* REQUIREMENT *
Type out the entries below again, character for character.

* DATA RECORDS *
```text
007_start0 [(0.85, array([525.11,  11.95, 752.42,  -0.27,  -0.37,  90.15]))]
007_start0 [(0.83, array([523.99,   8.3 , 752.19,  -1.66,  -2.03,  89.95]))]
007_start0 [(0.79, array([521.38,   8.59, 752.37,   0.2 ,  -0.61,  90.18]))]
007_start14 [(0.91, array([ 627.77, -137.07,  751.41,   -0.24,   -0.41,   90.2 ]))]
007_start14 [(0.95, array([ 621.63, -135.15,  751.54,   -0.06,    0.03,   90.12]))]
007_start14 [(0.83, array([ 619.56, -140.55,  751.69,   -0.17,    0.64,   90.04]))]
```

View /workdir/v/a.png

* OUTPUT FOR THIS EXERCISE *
```text
007_start0 [(0.85, array([525.11,  11.95, 752.42,  -0.27,  -0.37,  90.15]))]
007_start0 [(0.83, array([523.99,   8.3 , 752.19,  -1.66,  -2.03,  89.95]))]
007_start0 [(0.79, array([521.38,   8.59, 752.37,   0.2 ,  -0.61,  90.18]))]
007_start14 [(0.91, array([ 627.77, -137.07,  751.41,   -0.24,   -0.41,   90.2 ]))]
007_start14 [(0.95, array([ 621.63, -135.15,  751.54,   -0.06,    0.03,   90.12]))]
007_start14 [(0.83, array([ 619.56, -140.55,  751.69,   -0.17,    0.64,   90.04]))]
```

View /workdir/v/a.png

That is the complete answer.